C'était un objet auquel elle tenait plus que tout : un iPod argenté, témoin de dix années de passion musicale. Pourtant, en février 2018, cet appareil a rendu l'âme, laissant son propriétaire face à une réalité implacable : Apple ne fournit plus de pièces détachées pour les modèles classiques. Selon Courrier International, cette annonce a marqué un tournant pour des milliers d'utilisateurs, illustrant la fin d'une ère technologique.
Ce qu'il faut retenir
- En février 2018, Apple a définitivement arrêté la fourniture de pièces détachées pour les iPod classiques, condamnant ces appareils à une disparition progressive
- Un jeune réparateur interrogé par le quotidien De Standaard (Bruxelles) a confirmé l'impossibilité de réparer un iPod argenté, faute de composants disponibles
- Pour son propriétaire, alors âgé de 22 ans, cet appareil représentait une décennie de collecte minutieuse de musique, organisée via iTunes
- Apple ne propose désormais que des iPod Touch ou des iPhone, marquant un virage stratégique vers des appareils multifonctions
Le récit, rapporté par Courrier International à partir d'un article du journal flamand De Standaard, met en lumière l'attachement émotionnel et pratique que suscitaient ces baladeurs numériques. Pour ce jeune homme, l'iPod n'était pas qu'un simple objet : il incarnait une quête obsessionnelle de découvertes musicales, une routine quotidienne de téléchargements sur iTunes, et une partie intégrante de son quotidien. « Nous ne réparons plus les iPod », a indiqué le vendeur de l'atelier, confirmant la décision d'Apple de concentrer ses efforts sur des appareils intégrant des fonctionnalités bien plus larges.

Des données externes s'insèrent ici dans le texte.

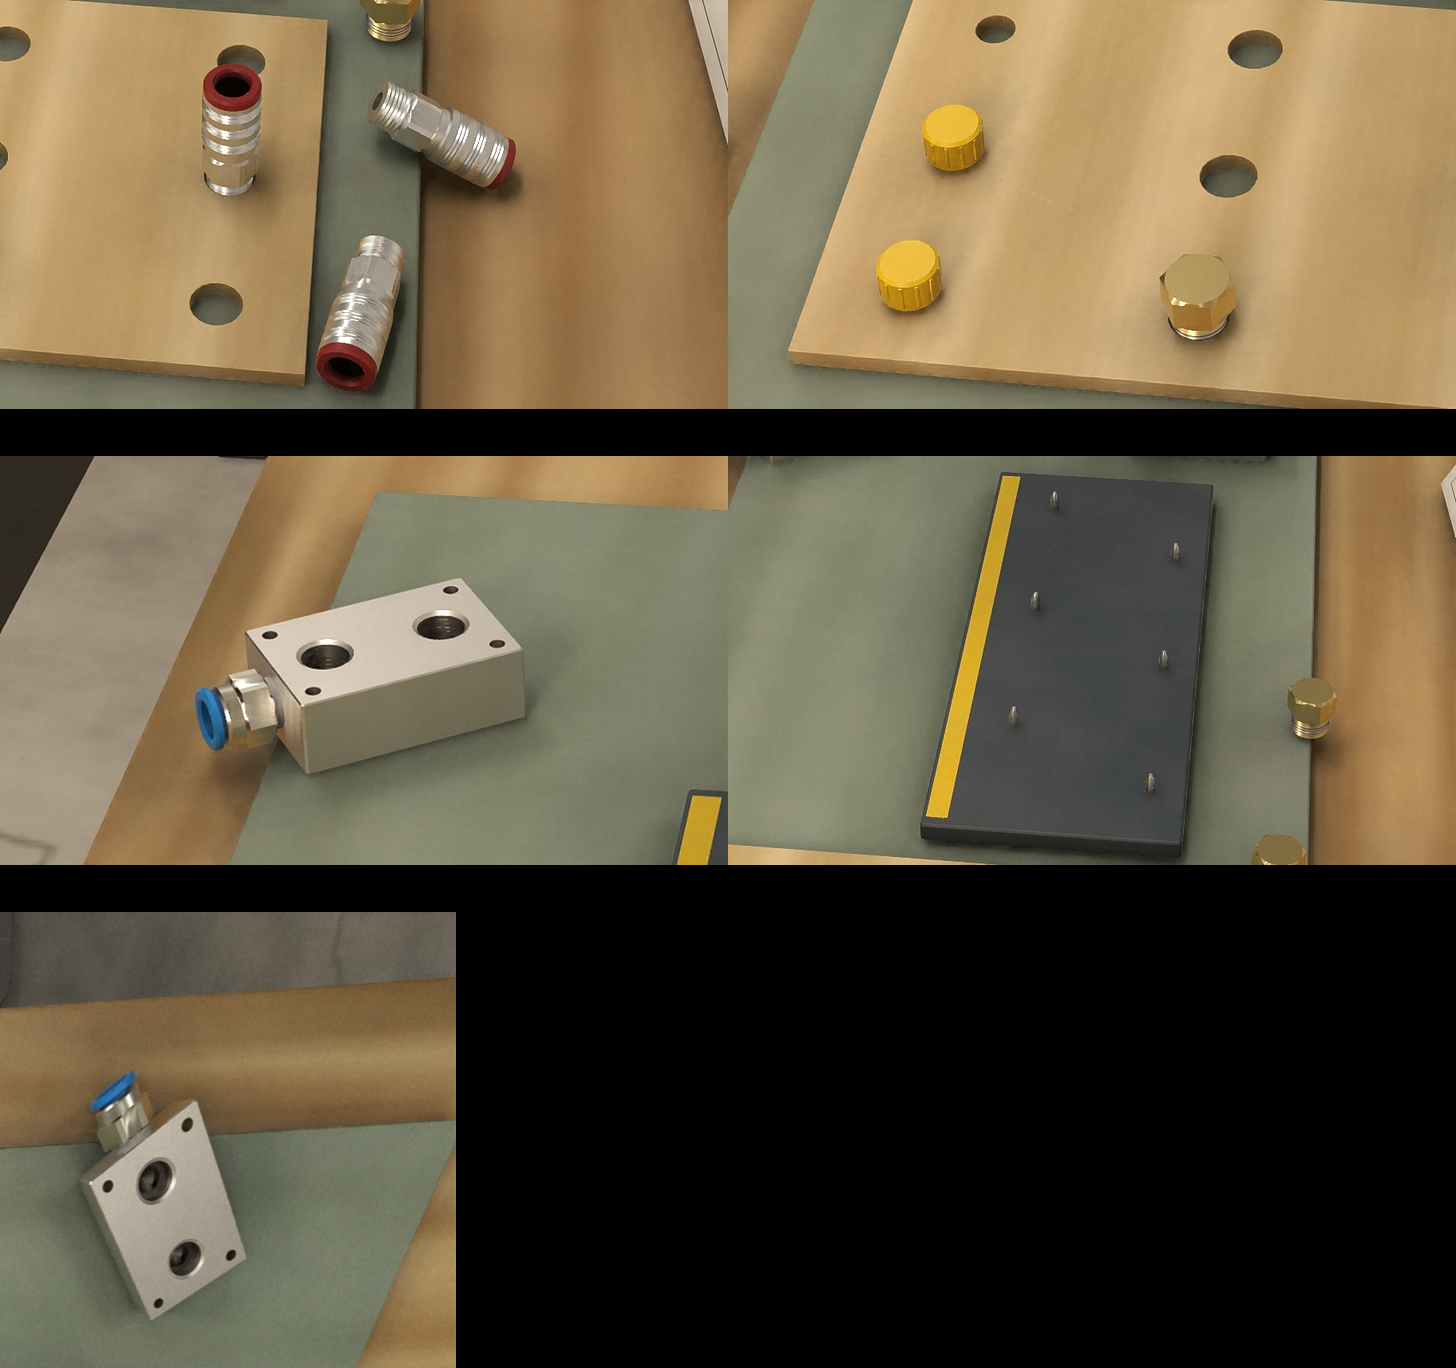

Le 4 décembre 1918, De Standaard voyait le jour en Belgique, porté par une ligne éditoriale ancrée dans la rigueur et l'indépendance. Au fil des décennies, le titre a su évoluer, abandonnant en 1999 ses références catholiques pour s'adapter aux mutations sociétales. Son engagement en faveur d'une information « fiable, indépendante et de qualité » s'est concrétisé en 2007 par une refonte graphique et numérique, répondant aux exigences d'un lectorat en mutation. Aujourd'hui, le journal continue de couvrir des sujets de société, parmi lesquels la fin d'une technologie aussi emblématique que l'iPod.
Le modèle argenté de l'iPod, produit phare d'une époque où la musique se consommait de manière linéaire et personnelle, symbolisait bien plus qu'une simple innovation technique. Pour son propriétaire, il était le fruit d'un investissement personnel considérable : dix ans de recherche méthodique de titres, d'albums rares, et d'organisation méticuleuse au sein de sa discothèque numérique. « Chaque trouvaille me plongeait dans une extase », a-t-il confié, soulignant l'intensité de cette passion. Pourtant, face à l'arrêt des réparations, la réalité s'est imposée : une page se tournait, celle d'une relation exclusive entre l'utilisateur et son appareil.
Apple, qui avait lancé l'iPod en 2001, a progressivement délaissé ce segment pour se concentrer sur des produits aux usages multiples. Aujourd'hui, la gamme iPod se limite aux modèles Touch, des appareils hybrides entre baladeur et mini-ordinateur, tandis que l'iPhone domine le marché des smartphones. Cette stratégie reflète une évolution majeure des habitudes de consommation : la musique, autrefois consommée de manière autonome sur un appareil dédié, s'est intégrée à des écosystèmes connectés, où l'accès au contenu prime sur la possession physique.
Pourtant, l'attachement à ces appareils reste vivace chez une partie des utilisateurs. Le témoignage rapporté par Courrier International en est la preuve : l'arrêt des réparations ne signe pas seulement la fin d'un produit, mais aussi celle d'une relation intime entre l'utilisateur et sa musique. « Aujourd'hui, ils ne font plus que des iPod Touch ou des iPhone », a précisé le vendeur, résumant ainsi la stratégie d'Apple. Une stratégie qui, si elle répond aux attentes du marché, laisse derrière elle des milliers d'utilisateurs nostalgiques d'une époque où la musique se vivait différemment.
Plusieurs options s'offrent à eux : se tourner vers les iPod Touch, qui restent en production, ou adopter des baladeurs numériques d'autres marques. Les plateformes de streaming, comme Apple Music ou Spotify, offrent également un accès illimité à des bibliothèques musicales, bien que cette solution nécessite un abonnement et une connexion internet.
La décision s'inscrit dans une stratégie globale de l'entreprise visant à concentrer ses ressources sur des produits plus rentables et polyvalents, comme l'iPhone. Les iPod classiques, bien que populaires à leur époque, ne représentaient plus qu'une niche du marché face à la domination des smartphones.